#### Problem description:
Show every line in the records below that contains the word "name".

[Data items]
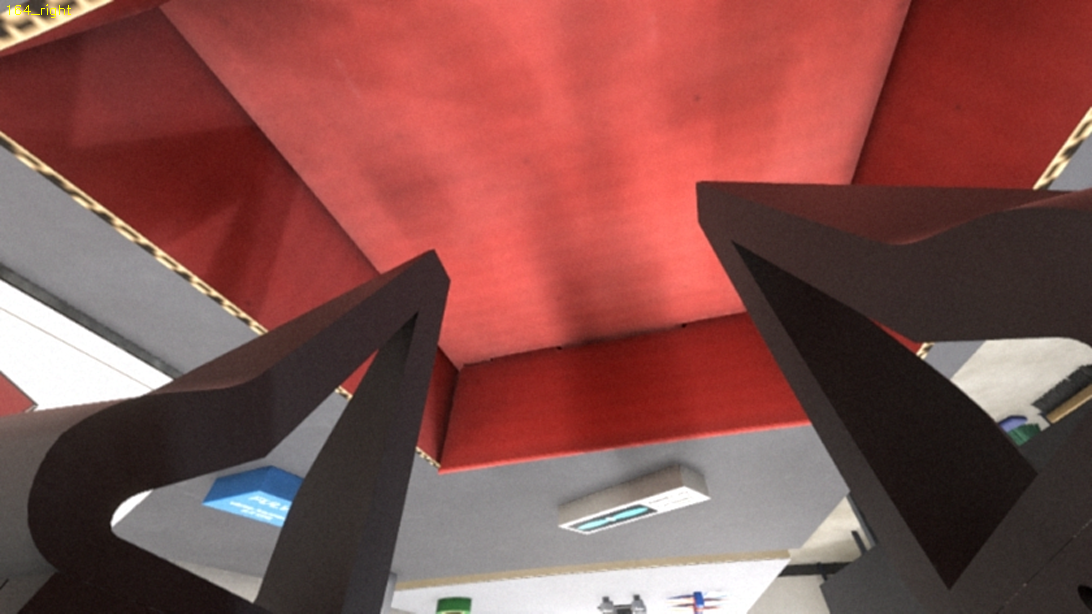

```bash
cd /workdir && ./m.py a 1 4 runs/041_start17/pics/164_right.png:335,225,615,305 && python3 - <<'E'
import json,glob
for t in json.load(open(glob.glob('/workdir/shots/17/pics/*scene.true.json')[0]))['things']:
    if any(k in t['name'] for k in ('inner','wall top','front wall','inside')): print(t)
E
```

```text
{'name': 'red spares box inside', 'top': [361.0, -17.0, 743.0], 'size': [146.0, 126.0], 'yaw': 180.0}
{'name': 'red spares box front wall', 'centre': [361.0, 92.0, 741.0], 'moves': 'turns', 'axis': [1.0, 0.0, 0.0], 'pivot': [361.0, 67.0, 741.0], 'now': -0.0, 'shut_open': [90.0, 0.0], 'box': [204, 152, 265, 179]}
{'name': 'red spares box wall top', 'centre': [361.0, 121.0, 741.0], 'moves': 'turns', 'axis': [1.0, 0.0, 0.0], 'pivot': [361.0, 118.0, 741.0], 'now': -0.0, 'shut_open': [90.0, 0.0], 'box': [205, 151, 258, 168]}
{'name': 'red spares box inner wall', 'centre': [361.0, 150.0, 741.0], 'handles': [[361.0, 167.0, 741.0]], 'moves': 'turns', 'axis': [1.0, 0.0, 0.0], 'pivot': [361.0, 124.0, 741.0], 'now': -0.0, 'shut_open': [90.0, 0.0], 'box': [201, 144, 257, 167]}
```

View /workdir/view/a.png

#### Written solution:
    if any(k in t['name'] for k in ('inner','wall top','front wall','inside')): print(t)
{'name': 'red spares box inside', 'top': [361.0, -17.0, 743.0], 'size': [146.0, 126.0], 'yaw': 180.0}
{'name': 'red spares box front wall', 'centre': [361.0, 92.0, 741.0], 'moves': 'turns', 'axis': [1.0, 0.0, 0.0], 'pivot': [361.0, 67.0, 741.0], 'now': -0.0, 'shut_open': [90.0, 0.0], 'box': [204, 152, 265, 179]}
{'name': 'red spares box wall top', 'centre': [361.0, 121.0, 741.0], 'moves': 'turns', 'axis': [1.0, 0.0, 0.0], 'pivot': [361.0, 118.0, 741.0], 'now': -0.0, 'shut_open': [90.0, 0.0], 'box': [205, 151, 258, 168]}
{'name': 'red spares box inner wall', 'centre': [361.0, 150.0, 741.0], 'handles': [[361.0, 167.0, 741.0]], 'moves': 'turns', 'axis': [1.0, 0.0, 0.0], 'pivot': [361.0, 124.0, 741.0], 'now': -0.0, 'shut_open': [90.0, 0.0], 'box': [201, 144, 257, 167]}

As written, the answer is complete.